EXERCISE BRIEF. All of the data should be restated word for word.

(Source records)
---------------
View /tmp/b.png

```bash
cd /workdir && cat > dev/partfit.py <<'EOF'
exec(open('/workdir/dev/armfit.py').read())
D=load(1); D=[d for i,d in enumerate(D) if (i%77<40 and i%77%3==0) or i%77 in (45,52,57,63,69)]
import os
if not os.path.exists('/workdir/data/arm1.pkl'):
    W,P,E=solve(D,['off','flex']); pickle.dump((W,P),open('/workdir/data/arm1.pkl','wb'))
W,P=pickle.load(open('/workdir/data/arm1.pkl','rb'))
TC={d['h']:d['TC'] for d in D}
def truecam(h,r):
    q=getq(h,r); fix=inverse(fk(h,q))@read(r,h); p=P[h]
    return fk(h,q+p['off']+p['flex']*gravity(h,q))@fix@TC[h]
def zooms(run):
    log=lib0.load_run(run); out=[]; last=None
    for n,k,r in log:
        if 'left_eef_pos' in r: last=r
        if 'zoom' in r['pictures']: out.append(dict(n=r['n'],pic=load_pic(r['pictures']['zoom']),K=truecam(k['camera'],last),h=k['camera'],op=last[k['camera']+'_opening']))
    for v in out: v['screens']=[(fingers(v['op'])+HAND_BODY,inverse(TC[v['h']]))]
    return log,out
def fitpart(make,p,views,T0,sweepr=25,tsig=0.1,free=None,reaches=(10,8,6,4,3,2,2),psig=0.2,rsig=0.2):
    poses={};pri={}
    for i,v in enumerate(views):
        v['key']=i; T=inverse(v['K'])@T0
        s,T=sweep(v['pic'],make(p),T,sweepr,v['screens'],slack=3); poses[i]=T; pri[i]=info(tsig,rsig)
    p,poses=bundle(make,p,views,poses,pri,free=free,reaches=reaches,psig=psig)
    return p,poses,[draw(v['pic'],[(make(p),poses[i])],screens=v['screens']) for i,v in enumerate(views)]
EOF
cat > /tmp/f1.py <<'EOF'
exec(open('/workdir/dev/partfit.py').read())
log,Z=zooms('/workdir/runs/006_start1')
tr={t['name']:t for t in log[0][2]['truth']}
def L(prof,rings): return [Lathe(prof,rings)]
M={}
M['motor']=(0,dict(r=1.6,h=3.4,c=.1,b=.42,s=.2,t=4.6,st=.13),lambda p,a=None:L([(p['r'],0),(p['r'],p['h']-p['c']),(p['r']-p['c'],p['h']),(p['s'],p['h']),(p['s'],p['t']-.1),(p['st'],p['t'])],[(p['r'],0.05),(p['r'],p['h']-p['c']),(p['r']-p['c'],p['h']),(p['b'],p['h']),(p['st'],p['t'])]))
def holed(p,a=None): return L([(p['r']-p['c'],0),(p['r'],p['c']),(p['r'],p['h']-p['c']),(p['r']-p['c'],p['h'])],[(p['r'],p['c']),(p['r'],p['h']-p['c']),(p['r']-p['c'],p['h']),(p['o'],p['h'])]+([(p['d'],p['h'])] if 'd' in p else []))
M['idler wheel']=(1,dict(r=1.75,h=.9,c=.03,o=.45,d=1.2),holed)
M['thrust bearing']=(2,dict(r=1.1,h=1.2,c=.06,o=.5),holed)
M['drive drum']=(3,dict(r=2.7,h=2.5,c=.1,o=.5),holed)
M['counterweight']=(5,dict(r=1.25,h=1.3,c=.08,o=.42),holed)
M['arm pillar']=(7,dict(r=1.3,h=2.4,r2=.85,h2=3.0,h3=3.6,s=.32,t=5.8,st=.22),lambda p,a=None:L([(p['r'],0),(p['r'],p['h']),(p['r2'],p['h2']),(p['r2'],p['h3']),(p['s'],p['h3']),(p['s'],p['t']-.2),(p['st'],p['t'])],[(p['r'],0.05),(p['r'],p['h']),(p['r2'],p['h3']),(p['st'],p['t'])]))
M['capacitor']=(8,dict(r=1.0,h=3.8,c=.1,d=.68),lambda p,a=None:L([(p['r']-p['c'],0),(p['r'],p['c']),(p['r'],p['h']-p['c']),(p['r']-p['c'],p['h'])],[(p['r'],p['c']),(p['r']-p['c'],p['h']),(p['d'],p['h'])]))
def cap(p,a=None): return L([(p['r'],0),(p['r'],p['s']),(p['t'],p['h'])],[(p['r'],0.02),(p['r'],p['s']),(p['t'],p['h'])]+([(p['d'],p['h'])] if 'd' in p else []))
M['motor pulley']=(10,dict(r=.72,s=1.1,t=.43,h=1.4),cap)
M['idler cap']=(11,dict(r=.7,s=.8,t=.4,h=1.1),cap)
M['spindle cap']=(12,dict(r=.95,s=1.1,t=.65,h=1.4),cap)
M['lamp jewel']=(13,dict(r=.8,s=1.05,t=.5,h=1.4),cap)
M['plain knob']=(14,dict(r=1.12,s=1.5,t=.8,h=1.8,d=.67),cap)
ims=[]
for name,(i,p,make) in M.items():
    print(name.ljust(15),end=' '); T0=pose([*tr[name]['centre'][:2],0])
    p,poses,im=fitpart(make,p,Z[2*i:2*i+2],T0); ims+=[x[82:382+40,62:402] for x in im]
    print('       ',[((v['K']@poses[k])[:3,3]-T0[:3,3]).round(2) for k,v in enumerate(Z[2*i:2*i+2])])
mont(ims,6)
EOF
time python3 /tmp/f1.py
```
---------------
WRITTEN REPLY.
View /tmp/b.png

```bash
cd /workdir && cat > dev/partfit.py <<'EOF'
exec(open('/workdir/dev/armfit.py').read())
D=load(1); D=[d for i,d in enumerate(D) if (i%77<40 and i%77%3==0) or i%77 in (45,52,57,63,69)]
import os
if not os.path.exists('/workdir/data/arm1.pkl'):
    W,P,E=solve(D,['off','flex']); pickle.dump((W,P),open('/workdir/data/arm1.pkl','wb'))
W,P=pickle.load(open('/workdir/data/arm1.pkl','rb'))
TC={d['h']:d['TC'] for d in D}
def truecam(h,r):
    q=getq(h,r); fix=inverse(fk(h,q))@read(r,h); p=P[h]
    return fk(h,q+p['off']+p['flex']*gravity(h,q))@fix@TC[h]
def zooms(run):
    log=lib0.load_run(run); out=[]; last=None
    for n,k,r in log:
        if 'left_eef_pos' in r: last=r
        if 'zoom' in r['pictures']: out.append(dict(n=r['n'],pic=load_pic(r['pictures']['zoom']),K=truecam(k['camera'],last),h=k['camera'],op=last[k['camera']+'_opening']))
    for v in out: v['screens']=[(fingers(v['op'])+HAND_BODY,inverse(TC[v['h']]))]
    return log,out
def fitpart(make,p,views,T0,sweepr=25,tsig=0.1,free=None,reaches=(10,8,6,4,3,2,2),psig=0.2,rsig=0.2):
    poses={};pri={}
    for i,v in enumerate(views):
        v['key']=i; T=inverse(v['K'])@T0
        s,T=sweep(v['pic'],make(p),T,sweepr,v['screens'],slack=3); poses[i]=T; pri[i]=info(tsig,rsig)
    p,poses=bundle(make,p,views,poses,pri,free=free,reaches=reaches,psig=psig)
    return p,poses,[draw(v['pic'],[(make(p),poses[i])],screens=v['screens']) for i,v in enumerate(views)]
EOF
cat > /tmp/f1.py <<'EOF'
exec(open('/workdir/dev/partfit.py').read())
log,Z=zooms('/workdir/runs/006_start1')
tr={t['name']:t for t in log[0][2]['truth']}
def L(prof,rings): return [Lathe(prof,rings)]
M={}
M['motor']=(0,dict(r=1.6,h=3.4,c=.1,b=.42,s=.2,t=4.6,st=.13),lambda p,a=None:L([(p['r'],0),(p['r'],p['h']-p['c']),(p['r']-p['c'],p['h']),(p['s'],p['h']),(p['s'],p['t']-.1),(p['st'],p['t'])],[(p['r'],0.05),(p['r'],p['h']-p['c']),(p['r']-p['c'],p['h']),(p['b'],p['h']),(p['st'],p['t'])]))
def holed(p,a=None): return L([(p['r']-p['c'],0),(p['r'],p['c']),(p['r'],p['h']-p['c']),(p['r']-p['c'],p['h'])],[(p['r'],p['c']),(p['r'],p['h']-p['c']),(p['r']-p['c'],p['h']),(p['o'],p['h'])]+([(p['d'],p['h'])] if 'd' in p else []))
M['idler wheel']=(1,dict(r=1.75,h=.9,c=.03,o=.45,d=1.2),holed)
M['thrust bearing']=(2,dict(r=1.1,h=1.2,c=.06,o=.5),holed)
M['drive drum']=(3,dict(r=2.7,h=2.5,c=.1,o=.5),holed)
M['counterweight']=(5,dict(r=1.25,h=1.3,c=.08,o=.42),holed)
M['arm pillar']=(7,dict(r=1.3,h=2.4,r2=.85,h2=3.0,h3=3.6,s=.32,t=5.8,st=.22),lambda p,a=None:L([(p['r'],0),(p['r'],p['h']),(p['r2'],p['h2']),(p['r2'],p['h3']),(p['s'],p['h3']),(p['s'],p['t']-.2),(p['st'],p['t'])],[(p['r'],0.05),(p['r'],p['h']),(p['r2'],p['h3']),(p['st'],p['t'])]))
M['capacitor']=(8,dict(r=1.0,h=3.8,c=.1,d=.68),lambda p,a=None:L([(p['r']-p['c'],0),(p['r'],p['c']),(p['r'],p['h']-p['c']),(p['r']-p['c'],p['h'])],[(p['r'],p['c']),(p['r']-p['c'],p['h']),(p['d'],p['h'])]))
def cap(p,a=None): return L([(p['r'],0),(p['r'],p['s']),(p['t'],p['h'])],[(p['r'],0.02),(p['r'],p['s']),(p['t'],p['h'])]+([(p['d'],p['h'])] if 'd' in p else []))
M['motor pulley']=(10,dict(r=.72,s=1.1,t=.43,h=1.4),cap)
M['idler cap']=(11,dict(r=.7,s=.8,t=.4,h=1.1),cap)
M['spindle cap']=(12,dict(r=.95,s=1.1,t=.65,h=1.4),cap)
M['lamp jewel']=(13,dict(r=.8,s=1.05,t=.5,h=1.4),cap)
M['plain knob']=(14,dict(r=1.12,s=1.5,t=.8,h=1.8,d=.67),cap)
ims=[]
for name,(i,p,make) in M.items():
    print(name.ljust(15),end=' '); T0=pose([*tr[name]['centre'][:2],0])
    p,poses,im=fitpart(make,p,Z[2*i:2*i+2],T0); ims+=[x[82:382+40,62:402] for x in im]
    print('       ',[((v['K']@poses[k])[:3,3]-T0[:3,3]).round(2) for k,v in enumerate(Z[2*i:2*i+2])])
mont(ims,6)
EOF
time python3 /tmp/f1.py
```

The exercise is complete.